In addition to pools in each of the plant's reactor buildings, there is another facility - the Common Use Spent Fuel Pool - where spent fuel is stored after cooling at least 18 months in the reactor buildings. This fuel is much cooler than the assemblies stored in the reactor buildings. Japanese authorities confirmed as of 18 March that fuel assemblies there were fully covered by water, and the temperature was 57 °C as of 20 March, 00:00 UTC. Workers sprayed water over the pool on 21 March for nearly five hours, and the temperature on 23 March was reported to be 57 °C.

http://www.iaea.org/newscenter/news/2011/fukushima240311.html

status on 24/03:

At the Common Spent Fuel, the power supply was restored as of 24 March, 06:37 UTC and cooling started again 28 minutes later. Work is now under way for the recovery of the lighting and instrumentation systems. As of 24 March, 09:40 UTC, the water temperature of the pool was around 73 °C.
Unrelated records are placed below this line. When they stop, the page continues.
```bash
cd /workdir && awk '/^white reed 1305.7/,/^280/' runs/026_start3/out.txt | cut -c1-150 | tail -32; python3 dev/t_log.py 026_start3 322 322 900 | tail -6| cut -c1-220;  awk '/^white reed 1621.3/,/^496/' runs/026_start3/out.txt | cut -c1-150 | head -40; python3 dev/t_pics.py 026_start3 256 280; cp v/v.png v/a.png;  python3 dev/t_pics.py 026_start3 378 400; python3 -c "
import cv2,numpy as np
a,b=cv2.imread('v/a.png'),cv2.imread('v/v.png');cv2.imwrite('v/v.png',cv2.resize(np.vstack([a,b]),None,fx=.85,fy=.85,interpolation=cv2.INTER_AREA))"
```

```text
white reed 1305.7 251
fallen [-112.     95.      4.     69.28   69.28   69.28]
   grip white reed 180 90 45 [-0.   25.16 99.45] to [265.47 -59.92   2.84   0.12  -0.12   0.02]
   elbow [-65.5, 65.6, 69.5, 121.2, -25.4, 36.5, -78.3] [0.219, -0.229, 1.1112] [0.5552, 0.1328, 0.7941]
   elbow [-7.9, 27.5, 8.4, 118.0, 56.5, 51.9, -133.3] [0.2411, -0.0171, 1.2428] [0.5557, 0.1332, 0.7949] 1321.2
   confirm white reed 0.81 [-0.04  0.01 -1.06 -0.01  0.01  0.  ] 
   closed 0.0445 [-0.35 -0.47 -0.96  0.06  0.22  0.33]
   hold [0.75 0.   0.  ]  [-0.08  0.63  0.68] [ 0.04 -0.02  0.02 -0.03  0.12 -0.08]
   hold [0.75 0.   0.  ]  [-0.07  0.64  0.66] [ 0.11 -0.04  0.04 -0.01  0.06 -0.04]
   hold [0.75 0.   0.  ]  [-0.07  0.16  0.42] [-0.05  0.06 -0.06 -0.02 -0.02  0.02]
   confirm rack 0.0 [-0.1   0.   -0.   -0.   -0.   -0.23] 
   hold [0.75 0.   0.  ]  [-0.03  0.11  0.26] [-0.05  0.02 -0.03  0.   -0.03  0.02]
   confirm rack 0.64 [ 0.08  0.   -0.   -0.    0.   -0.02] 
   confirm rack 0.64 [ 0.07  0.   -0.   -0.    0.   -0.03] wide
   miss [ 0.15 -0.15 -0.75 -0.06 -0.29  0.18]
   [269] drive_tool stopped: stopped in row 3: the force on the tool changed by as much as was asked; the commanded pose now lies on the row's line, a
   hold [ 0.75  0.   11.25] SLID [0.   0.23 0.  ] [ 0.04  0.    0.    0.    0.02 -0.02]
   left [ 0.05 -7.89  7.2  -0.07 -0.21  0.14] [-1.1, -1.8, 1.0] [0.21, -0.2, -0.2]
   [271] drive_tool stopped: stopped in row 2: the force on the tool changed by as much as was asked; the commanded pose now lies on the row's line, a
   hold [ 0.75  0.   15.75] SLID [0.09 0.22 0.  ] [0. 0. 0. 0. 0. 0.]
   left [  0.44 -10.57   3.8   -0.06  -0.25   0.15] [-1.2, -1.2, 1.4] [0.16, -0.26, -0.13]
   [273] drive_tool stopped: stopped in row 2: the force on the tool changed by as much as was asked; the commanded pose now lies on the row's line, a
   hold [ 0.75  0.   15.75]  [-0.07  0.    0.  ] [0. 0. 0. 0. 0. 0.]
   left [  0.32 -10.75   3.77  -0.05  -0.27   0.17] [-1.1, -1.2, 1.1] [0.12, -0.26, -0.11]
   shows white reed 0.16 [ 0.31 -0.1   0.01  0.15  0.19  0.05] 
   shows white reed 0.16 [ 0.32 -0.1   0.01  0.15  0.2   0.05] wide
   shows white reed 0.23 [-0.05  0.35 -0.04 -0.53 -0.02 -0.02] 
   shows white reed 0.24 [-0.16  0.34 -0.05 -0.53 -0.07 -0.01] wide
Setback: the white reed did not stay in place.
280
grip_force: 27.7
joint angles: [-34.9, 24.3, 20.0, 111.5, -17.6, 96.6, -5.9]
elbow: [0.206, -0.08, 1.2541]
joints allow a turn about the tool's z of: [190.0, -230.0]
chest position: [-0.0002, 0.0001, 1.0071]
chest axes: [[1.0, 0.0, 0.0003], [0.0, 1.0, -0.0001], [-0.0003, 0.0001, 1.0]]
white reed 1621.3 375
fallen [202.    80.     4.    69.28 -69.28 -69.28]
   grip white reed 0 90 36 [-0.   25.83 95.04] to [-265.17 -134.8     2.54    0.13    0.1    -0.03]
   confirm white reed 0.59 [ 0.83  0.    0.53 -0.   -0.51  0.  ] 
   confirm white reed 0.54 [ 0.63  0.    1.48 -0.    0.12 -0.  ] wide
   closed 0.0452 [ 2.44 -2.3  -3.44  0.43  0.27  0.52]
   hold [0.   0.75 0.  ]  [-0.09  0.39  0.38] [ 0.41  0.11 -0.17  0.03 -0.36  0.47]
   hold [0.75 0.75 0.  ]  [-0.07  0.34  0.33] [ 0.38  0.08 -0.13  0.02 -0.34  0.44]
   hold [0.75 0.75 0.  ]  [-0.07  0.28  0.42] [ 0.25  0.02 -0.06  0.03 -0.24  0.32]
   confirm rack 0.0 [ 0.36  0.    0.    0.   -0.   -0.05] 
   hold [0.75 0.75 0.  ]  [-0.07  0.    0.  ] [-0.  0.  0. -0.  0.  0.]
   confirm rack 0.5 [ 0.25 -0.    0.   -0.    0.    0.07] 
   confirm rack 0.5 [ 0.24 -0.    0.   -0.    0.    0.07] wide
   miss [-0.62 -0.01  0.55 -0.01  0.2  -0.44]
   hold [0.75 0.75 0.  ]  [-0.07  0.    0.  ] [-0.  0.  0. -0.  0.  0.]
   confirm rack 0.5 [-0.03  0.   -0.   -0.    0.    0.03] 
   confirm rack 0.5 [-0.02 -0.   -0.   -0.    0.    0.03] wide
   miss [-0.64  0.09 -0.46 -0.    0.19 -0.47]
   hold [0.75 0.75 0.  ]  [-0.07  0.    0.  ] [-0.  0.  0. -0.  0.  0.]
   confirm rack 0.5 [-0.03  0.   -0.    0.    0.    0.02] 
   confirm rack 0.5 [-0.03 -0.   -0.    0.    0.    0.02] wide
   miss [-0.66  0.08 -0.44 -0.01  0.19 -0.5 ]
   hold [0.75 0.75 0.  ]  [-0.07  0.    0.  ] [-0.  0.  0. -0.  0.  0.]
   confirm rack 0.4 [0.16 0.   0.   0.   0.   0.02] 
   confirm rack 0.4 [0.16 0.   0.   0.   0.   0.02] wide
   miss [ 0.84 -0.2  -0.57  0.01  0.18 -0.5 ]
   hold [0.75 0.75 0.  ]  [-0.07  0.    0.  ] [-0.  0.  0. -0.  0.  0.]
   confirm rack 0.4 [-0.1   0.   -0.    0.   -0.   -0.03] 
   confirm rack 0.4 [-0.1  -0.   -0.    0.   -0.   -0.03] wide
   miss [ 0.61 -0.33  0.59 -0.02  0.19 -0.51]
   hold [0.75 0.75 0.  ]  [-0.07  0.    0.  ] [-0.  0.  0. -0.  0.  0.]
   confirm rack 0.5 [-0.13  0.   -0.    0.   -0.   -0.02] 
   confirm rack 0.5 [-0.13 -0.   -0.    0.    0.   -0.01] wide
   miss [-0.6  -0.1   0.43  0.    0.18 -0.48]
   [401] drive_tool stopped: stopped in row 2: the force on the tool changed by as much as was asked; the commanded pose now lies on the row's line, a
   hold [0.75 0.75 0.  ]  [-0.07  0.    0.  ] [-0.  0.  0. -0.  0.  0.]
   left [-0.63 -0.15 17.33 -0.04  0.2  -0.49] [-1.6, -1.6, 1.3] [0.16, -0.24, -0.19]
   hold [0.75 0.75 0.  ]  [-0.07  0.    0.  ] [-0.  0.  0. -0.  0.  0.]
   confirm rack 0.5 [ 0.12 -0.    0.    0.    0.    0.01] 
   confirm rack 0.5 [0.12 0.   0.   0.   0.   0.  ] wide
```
http://www.iaea.org/newscenter/news/tsunamiupdate01.html
 
  • #1,103
According to the Japanese authority (NISA) , taking into consideration the result of there analysis of that water that they found in the turbine building , it is very likely that it comes from the reactor core, although they can not exclude that is might come from the SFR.

They were not able to determine how the water came there.. Radiation mesure fo the water is 3.9×10^6 Bq/cm^3 (unit 3)

on the 25 At 3.10 am JST Unit 1 reactor containment vessel pressure went up to 6 atm (source NHK Japan)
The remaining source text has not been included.